Da Silva Moore

The Da Silva Moore Case Ten Years Later: eDiscovery Case Law

Technically, ten years minus one day, but I’ll get to that. It’s hard to believe that it’s been ten years since now retired New York Magistrate Judge Andrew J. Peck issued the ruling in the Da Silva Moore case that was the first court approval of predictive coding.

In Da Silva Moore v. Publicis Groupe & MSL Group, No. 11 Civ. 1279 (ALC) (AJP) (S.D.N.Y. Feb. 24, 2012), Judge Peck, after instructing the parties to submit proposals to adopt a protocol for eDiscovery that includes the use of predictive coding, wrote his opinion that provided a background of the Title VII gender discrimination case at the heart of the matter and then referenced his October 2011 article (Search, Forward: Will manual document review and keyword searches be replaced by computer-assisted coding?) to explain computer-assisted review.

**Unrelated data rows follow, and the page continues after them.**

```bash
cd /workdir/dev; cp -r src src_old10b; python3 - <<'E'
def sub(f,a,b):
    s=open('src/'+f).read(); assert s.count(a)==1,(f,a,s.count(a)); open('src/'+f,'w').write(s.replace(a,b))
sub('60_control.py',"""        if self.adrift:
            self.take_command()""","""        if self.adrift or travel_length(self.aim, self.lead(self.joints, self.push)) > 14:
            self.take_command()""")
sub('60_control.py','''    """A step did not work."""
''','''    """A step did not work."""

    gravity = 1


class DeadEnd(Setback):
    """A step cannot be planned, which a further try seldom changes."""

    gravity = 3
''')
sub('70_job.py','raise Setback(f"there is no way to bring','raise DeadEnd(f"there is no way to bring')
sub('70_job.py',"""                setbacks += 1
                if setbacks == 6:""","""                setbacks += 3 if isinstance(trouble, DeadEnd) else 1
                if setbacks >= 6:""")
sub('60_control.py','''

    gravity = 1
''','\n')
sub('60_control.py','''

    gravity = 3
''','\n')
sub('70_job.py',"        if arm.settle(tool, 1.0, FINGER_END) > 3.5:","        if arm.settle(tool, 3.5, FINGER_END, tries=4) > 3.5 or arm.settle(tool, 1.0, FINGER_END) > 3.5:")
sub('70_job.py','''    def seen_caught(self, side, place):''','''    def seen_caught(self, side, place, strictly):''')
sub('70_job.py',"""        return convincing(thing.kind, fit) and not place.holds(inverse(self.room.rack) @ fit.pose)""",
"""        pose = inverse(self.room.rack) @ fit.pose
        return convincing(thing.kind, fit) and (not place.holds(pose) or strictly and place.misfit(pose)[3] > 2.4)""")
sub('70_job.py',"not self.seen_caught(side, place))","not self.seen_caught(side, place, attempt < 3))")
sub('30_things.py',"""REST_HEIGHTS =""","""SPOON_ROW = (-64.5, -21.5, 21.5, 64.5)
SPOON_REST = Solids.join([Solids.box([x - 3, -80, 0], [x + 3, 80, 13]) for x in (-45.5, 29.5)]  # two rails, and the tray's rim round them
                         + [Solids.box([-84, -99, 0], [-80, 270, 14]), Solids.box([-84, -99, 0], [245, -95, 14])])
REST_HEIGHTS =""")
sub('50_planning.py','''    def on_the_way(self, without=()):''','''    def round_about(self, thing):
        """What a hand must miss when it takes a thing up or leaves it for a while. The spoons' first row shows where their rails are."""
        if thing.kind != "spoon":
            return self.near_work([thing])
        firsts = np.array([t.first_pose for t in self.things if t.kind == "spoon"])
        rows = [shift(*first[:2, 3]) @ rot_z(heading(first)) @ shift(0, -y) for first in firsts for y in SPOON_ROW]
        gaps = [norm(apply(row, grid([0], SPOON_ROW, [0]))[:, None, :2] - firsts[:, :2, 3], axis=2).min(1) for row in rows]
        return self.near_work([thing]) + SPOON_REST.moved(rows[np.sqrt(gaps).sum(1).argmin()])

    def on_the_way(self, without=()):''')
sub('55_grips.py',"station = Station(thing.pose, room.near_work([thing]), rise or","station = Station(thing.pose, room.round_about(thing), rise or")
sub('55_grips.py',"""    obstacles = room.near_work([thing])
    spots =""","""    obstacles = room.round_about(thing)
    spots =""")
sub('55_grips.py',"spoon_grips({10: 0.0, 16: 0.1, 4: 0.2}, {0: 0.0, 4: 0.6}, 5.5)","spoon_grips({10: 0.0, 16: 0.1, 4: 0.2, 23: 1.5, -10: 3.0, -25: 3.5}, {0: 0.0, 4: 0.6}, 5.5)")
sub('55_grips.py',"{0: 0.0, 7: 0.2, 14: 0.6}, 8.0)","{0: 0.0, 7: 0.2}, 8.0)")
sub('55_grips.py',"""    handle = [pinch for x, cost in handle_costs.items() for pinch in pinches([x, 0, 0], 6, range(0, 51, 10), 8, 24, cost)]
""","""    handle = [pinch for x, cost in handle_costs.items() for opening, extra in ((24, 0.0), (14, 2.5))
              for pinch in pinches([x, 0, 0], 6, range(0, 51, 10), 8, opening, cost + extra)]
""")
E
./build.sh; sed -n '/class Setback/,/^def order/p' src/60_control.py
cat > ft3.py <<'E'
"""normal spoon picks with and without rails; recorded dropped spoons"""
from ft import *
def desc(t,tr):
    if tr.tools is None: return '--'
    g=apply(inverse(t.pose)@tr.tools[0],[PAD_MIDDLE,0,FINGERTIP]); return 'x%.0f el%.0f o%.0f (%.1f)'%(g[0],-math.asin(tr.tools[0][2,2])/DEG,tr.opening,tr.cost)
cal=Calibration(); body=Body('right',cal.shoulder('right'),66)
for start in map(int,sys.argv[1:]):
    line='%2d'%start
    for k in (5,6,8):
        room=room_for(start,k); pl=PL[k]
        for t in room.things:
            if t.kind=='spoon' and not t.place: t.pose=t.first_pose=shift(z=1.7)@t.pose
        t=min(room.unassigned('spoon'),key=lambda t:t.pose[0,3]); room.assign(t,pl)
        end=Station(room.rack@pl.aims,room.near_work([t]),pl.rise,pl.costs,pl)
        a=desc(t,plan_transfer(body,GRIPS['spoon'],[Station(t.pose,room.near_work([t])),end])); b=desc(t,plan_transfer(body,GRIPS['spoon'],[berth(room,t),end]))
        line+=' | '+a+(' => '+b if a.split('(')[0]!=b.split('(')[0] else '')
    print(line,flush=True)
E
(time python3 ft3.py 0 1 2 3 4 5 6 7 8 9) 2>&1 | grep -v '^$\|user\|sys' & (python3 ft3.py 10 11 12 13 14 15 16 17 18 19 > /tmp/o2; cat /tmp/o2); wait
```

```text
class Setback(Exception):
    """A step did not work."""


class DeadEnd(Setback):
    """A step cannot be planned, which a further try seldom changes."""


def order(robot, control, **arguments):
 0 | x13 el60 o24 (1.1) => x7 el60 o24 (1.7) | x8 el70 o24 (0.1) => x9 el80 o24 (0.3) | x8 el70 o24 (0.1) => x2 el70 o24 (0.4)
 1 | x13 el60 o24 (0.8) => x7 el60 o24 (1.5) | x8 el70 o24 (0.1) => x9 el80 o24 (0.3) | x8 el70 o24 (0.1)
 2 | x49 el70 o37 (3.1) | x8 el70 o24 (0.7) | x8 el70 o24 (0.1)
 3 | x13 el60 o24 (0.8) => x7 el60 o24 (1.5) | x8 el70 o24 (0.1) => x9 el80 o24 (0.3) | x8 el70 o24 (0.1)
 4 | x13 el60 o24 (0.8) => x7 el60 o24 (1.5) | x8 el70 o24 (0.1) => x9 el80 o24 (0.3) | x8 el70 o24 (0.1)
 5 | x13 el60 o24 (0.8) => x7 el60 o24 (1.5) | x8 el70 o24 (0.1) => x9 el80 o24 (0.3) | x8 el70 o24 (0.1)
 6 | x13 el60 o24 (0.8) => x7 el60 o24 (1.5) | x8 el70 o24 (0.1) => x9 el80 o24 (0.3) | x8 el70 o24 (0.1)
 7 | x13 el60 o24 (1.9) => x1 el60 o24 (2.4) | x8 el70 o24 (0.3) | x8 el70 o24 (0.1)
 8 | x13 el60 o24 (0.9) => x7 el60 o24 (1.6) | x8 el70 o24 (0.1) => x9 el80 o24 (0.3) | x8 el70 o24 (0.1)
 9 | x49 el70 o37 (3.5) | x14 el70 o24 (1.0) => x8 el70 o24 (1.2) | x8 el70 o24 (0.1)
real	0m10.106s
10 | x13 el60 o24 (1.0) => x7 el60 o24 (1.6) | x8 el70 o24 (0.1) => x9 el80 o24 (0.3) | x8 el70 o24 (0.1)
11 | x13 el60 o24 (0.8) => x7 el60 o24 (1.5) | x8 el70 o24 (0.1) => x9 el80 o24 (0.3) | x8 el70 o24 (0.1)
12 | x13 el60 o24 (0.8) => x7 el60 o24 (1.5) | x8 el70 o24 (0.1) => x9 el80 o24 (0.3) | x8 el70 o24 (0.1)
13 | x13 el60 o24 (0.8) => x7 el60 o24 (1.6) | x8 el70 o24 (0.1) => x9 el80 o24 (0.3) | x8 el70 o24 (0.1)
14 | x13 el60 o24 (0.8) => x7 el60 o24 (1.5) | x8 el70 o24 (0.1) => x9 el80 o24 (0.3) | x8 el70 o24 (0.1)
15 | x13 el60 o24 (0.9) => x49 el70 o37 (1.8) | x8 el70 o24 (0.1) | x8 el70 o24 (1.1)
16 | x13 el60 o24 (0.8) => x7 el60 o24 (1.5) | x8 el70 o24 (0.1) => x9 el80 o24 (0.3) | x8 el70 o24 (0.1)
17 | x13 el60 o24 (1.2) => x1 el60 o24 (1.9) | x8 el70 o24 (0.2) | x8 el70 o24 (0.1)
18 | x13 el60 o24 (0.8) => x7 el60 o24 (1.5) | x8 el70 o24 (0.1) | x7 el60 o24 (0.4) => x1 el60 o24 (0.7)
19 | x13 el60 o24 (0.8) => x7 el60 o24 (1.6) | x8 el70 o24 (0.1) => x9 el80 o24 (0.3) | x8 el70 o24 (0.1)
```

Judge Peck also detailed the parties’ negotiation of an agreed protocol for the computer-assisted review for this case and accepted the defendants’ proposal, which included seven iterative “seeding” reviews (with a caveat of what to do if the parties didn’t agree that seven rounds of review were sufficient). Judge Peck also recognized that “computer-assisted review is not a magic, Staples-Easy-Button, solution appropriate for all cases” and noted that “[t]he goal is for the review method to result in higher recall and higher precision than another review method, at a cost proportionate to the ‘value’ of the case” (referenced in the seminal article Technology-Assisted Review in E-Discovery Can Be More Effective and More Efficient Than Exhaustive Manual Review, written by Maura R. Grossman & Gordon V. Cormack).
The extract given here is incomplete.